Despite the film’s shocking $6 Million budget, The Room‘s stripped-down construction of place is a great tool for teaching these fundamental aspects of cinematic geography. Whereas other movies like Homeward Bound: Lost in San Francisco (much of which was filmed in Vancouver, a city known for playing everywhere but itself in Hollywood films) provide a cursory glance at the discrepancy between the reel and the real, Wiseau’s inept production hits you over the head with this contrast. The establishing iconic landscape shots, while themselves intended as a manifestation of Wiseau’s love of San Francisco, are so overdone, cult screening audiences often take to call-and-response screaming of “WHERE ARE WE? / SAN FRANCISCO!” and “GO! GO! GO!” as the camera slowly and clumsily pans across the Golden Gate Bridge.

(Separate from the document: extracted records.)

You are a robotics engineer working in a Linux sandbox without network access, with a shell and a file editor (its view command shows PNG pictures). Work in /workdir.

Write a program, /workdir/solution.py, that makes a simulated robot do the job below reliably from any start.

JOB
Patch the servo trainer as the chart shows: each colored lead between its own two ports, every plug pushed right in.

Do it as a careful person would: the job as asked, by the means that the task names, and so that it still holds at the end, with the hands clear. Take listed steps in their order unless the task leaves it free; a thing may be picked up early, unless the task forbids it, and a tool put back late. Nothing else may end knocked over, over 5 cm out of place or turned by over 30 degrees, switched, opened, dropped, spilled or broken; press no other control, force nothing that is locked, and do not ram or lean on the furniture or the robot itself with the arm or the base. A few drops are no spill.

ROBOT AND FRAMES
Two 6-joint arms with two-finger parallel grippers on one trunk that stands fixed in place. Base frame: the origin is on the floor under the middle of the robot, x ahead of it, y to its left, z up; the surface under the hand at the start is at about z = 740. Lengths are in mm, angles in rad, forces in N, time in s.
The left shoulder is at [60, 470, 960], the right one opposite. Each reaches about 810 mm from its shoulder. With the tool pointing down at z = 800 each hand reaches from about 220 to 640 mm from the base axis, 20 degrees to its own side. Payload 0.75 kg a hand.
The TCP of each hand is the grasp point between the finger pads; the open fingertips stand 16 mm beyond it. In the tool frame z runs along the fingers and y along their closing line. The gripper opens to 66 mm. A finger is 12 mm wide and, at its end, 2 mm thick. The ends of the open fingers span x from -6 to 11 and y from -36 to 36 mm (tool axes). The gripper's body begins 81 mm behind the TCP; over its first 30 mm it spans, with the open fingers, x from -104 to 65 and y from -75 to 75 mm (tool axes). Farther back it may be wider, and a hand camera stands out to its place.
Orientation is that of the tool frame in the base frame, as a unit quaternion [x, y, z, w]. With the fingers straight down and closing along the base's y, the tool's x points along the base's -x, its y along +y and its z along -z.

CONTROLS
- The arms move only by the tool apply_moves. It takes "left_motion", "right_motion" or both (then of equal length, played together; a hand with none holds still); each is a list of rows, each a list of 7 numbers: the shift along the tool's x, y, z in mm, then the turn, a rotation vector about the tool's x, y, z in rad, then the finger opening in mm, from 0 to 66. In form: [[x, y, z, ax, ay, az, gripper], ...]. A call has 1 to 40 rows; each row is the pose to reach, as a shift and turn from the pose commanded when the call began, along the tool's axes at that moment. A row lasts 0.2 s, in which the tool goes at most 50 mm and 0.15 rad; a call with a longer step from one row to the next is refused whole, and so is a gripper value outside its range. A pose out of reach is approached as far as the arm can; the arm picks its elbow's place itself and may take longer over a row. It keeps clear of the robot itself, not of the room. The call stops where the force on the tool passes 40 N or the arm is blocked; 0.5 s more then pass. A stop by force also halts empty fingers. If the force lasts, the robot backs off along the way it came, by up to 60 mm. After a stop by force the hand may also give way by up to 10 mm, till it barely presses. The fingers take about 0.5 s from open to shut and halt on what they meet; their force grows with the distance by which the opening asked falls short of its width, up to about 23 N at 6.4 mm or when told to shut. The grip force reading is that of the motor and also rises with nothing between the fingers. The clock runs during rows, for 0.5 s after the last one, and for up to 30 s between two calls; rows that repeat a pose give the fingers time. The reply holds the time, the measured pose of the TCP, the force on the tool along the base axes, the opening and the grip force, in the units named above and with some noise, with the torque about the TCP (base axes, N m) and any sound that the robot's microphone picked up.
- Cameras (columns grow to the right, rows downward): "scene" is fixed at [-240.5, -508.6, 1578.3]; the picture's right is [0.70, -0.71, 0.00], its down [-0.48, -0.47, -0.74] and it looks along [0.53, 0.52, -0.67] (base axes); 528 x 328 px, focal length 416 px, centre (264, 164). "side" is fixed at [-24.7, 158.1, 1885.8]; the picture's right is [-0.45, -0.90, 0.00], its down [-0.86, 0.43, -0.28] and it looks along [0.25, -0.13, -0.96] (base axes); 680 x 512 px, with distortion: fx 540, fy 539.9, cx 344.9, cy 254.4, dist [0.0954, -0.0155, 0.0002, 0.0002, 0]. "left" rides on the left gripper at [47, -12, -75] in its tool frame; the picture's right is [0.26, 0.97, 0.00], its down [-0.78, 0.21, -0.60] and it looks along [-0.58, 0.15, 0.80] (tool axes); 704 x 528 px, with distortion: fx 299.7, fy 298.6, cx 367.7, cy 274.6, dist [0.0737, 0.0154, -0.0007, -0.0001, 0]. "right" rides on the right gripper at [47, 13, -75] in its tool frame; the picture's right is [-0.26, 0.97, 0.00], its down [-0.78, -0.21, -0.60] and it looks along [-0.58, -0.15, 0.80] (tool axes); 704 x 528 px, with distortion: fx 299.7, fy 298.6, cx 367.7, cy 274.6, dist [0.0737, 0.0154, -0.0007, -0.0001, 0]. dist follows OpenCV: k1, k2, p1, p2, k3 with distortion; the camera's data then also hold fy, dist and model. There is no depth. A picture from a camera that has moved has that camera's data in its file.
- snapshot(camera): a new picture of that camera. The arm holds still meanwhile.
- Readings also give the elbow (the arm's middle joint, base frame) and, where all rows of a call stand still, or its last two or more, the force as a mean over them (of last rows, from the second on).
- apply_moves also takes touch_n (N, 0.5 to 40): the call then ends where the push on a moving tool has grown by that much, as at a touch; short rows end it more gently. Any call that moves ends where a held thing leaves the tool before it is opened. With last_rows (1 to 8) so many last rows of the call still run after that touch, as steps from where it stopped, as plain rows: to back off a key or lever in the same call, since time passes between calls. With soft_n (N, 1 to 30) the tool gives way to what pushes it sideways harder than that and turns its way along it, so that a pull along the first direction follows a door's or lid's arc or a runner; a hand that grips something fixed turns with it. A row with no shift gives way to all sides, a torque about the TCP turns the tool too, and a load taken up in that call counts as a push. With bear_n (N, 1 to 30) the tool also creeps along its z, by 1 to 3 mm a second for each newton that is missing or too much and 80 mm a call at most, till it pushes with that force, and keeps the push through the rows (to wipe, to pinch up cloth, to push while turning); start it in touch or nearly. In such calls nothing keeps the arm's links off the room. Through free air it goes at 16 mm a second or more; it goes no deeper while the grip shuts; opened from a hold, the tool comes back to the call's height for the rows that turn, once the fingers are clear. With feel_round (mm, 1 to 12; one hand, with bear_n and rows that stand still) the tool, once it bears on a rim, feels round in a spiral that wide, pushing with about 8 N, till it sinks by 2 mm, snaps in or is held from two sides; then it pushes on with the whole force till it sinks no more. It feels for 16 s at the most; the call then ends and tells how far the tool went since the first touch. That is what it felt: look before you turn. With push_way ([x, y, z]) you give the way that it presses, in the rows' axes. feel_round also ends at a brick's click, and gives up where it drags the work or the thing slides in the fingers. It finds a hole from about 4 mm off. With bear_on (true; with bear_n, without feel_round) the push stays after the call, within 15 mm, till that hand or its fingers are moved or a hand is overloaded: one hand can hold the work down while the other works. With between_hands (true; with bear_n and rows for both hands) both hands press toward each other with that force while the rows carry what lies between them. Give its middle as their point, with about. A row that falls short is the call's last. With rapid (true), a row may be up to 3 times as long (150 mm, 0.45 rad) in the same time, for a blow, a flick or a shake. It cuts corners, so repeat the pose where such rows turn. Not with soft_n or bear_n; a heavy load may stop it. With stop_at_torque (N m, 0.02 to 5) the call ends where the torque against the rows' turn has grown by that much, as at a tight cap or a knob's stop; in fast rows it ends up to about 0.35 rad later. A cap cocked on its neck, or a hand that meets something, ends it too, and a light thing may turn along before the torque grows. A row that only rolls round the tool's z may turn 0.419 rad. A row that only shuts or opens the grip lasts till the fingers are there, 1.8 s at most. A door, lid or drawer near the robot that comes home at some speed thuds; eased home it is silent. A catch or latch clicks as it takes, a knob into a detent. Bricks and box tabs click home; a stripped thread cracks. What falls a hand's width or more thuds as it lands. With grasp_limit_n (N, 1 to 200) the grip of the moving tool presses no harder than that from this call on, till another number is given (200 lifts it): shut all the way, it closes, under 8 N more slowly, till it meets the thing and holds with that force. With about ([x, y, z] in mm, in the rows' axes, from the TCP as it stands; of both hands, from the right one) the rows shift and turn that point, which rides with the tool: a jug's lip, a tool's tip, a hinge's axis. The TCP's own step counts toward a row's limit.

None of this, of course, fazes Wiseau.  As Sestero wrote in his book’s introduction:

The magic of The Room derives from one thing: no one interprets the world the way Tommy Wiseau does. He is the key to The Room’s mystery as well as the engine of its success. Tommy had always predicted his film would become a classic, embraced worldwide – a notion that could not have seemed less likely. Yet he was right. The Room became every bit the blockbuster that Tommy had envisioned, though not, of course, in the way he envisioned… Tommy continues to believe that his is the greatest film of all time” (2013, xv).

Similarly, this relationship between this great terrible movie and San Francisco only reinforces my enjoyment of The Room. Throughout my last two years living in Washington, DC, my friends and I would attend monthly midnight screenings at E Street Cinema, often dragging unsuspecting friends into the fold. The first time I went to see it, I invited a friend who had just been through a rough time in her life. Within months, she was organizing outings to the screening, even celebrating her following birthday at a screening. In July 2010, Wiseau and Sestero visited a screening there. Two of my friends, both wondering what the hell was going on, wound up sitting next to each other. They exchanged numbers, and six years later, are newly married. It does take a certain kind of appreciation of the surreal and the absurd to enjoy this movie, and the people I grew to enjoy it alongside became some of my best friends from my life in DC. Now, as I begin a career teaching cultural geography, I’ve found surprisingly relevant ways through which this great horrible movie has informed my research. Though Stefan Popescu (2013) may be correct that “the best worst movie” craze may not be sustainable, but as a singularly charming flagship of that movement to the media scholar, The Room is Tommy Wiseau’s demented gift that keeps on giving.